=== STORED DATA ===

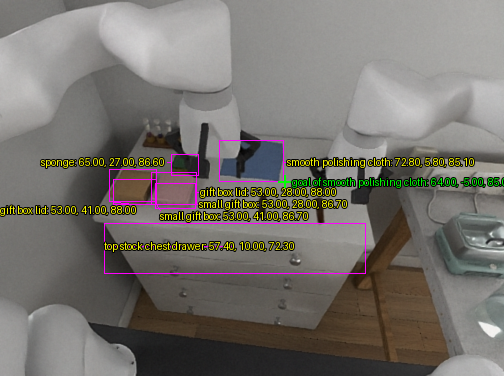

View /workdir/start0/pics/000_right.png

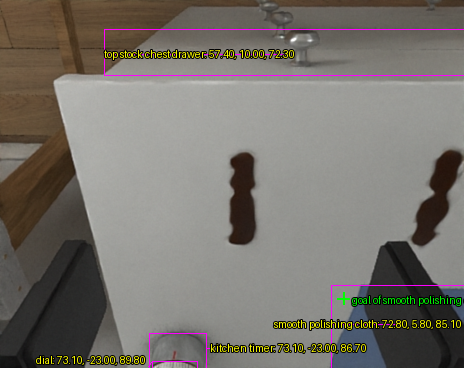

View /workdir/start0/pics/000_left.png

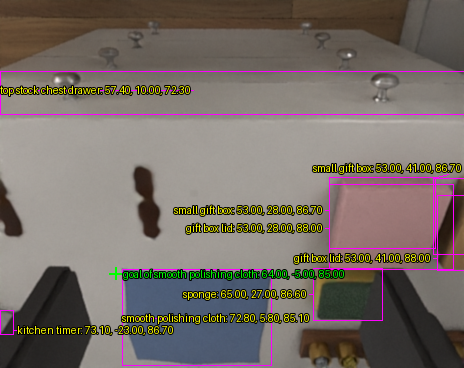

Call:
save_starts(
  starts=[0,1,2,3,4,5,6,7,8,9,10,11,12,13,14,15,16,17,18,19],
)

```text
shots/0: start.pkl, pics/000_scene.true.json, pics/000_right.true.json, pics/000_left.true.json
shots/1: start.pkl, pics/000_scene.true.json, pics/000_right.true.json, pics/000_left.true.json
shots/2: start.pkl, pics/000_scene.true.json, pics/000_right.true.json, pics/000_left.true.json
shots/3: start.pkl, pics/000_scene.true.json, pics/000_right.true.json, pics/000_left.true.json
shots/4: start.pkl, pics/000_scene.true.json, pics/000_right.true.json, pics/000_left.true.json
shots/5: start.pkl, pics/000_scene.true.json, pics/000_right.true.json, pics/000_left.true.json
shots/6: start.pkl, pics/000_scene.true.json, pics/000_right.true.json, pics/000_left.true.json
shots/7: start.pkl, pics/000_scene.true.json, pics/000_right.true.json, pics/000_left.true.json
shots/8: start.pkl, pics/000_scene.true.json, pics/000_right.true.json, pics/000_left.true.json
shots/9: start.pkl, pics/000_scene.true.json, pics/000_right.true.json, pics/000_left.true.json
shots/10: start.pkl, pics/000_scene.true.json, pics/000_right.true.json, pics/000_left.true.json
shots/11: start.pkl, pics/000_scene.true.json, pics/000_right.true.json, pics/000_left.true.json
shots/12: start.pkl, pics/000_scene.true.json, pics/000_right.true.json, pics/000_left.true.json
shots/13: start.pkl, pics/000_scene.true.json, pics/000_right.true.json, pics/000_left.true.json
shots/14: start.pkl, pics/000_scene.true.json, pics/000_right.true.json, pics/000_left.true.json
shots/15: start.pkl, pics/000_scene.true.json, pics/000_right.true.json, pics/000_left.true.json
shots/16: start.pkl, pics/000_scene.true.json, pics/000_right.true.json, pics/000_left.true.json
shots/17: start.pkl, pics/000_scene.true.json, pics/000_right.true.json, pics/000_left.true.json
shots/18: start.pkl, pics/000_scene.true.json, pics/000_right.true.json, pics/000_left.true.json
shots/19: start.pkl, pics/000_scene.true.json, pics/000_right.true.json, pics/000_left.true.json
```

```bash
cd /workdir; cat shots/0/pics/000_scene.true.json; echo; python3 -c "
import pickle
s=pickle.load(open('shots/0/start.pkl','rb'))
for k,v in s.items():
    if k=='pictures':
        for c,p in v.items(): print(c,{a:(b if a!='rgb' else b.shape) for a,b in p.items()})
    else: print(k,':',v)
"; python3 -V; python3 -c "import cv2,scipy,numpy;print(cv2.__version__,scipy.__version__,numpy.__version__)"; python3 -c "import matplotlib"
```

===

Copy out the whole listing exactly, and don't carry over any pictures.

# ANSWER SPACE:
View /workdir/start0/pics/000_right.png


View /workdir/start0/pics/000_left.png


Call:
save_starts(
  starts=[0,1,2,3,4,5,6,7,8,9,10,11,12,13,14,15,16,17,18,19],
)

```text
shots/0: start.pkl, pics/000_scene.true.json, pics/000_right.true.json, pics/000_left.true.json
shots/1: start.pkl, pics/000_scene.true.json, pics/000_right.true.json, pics/000_left.true.json
shots/2: start.pkl, pics/000_scene.true.json, pics/000_right.true.json, pics/000_left.true.json
shots/3: start.pkl, pics/000_scene.true.json, pics/000_right.true.json, pics/000_left.true.json
shots/4: start.pkl, pics/000_scene.true.json, pics/000_right.true.json, pics/000_left.true.json
shots/5: start.pkl, pics/000_scene.true.json, pics/000_right.true.json, pics/000_left.true.json
shots/6: start.pkl, pics/000_scene.true.json, pics/000_right.true.json, pics/000_left.true.json
shots/7: start.pkl, pics/000_scene.true.json, pics/000_right.true.json, pics/000_left.true.json
shots/8: start.pkl, pics/000_scene.true.json, pics/000_right.true.json, pics/000_left.true.json
shots/9: start.pkl, pics/000_scene.true.json, pics/000_right.true.json, pics/000_left.true.json
shots/10: start.pkl, pics/000_scene.true.json, pics/000_right.true.json, pics/000_left.true.json
shots/11: start.pkl, pics/000_scene.true.json, pics/000_right.true.json, pics/000_left.true.json
shots/12: start.pkl, pics/000_scene.true.json, pics/000_right.true.json, pics/000_left.true.json
shots/13: start.pkl, pics/000_scene.true.json, pics/000_right.true.json, pics/000_left.true.json
shots/14: start.pkl, pics/000_scene.true.json, pics/000_right.true.json, pics/000_left.true.json
shots/15: start.pkl, pics/000_scene.true.json, pics/000_right.true.json, pics/000_left.true.json
shots/16: start.pkl, pics/000_scene.true.json, pics/000_right.true.json, pics/000_left.true.json
shots/17: start.pkl, pics/000_scene.true.json, pics/000_right.true.json, pics/000_left.true.json
shots/18: start.pkl, pics/000_scene.true.json, pics/000_right.true.json, pics/000_left.true.json
shots/19: start.pkl, pics/000_scene.true.json, pics/000_right.true.json, pics/000_left.true.json
```

```bash
cd /workdir; cat shots/0/pics/000_scene.true.json; echo; python3 -c "
import pickle
s=pickle.load(open('shots/0/start.pkl','rb'))
for k,v in s.items():
    if k=='pictures':
        for c,p in v.items(): print(c,{a:(b if a!='rgb' else b.shape) for a,b in p.items()})
    else: print(k,':',v)
"; python3 -V; python3 -c "import cv2,scipy,numpy;print(cv2.__version__,scipy.__version__,numpy.__version__)"; python3 -c "import matplotlib"
```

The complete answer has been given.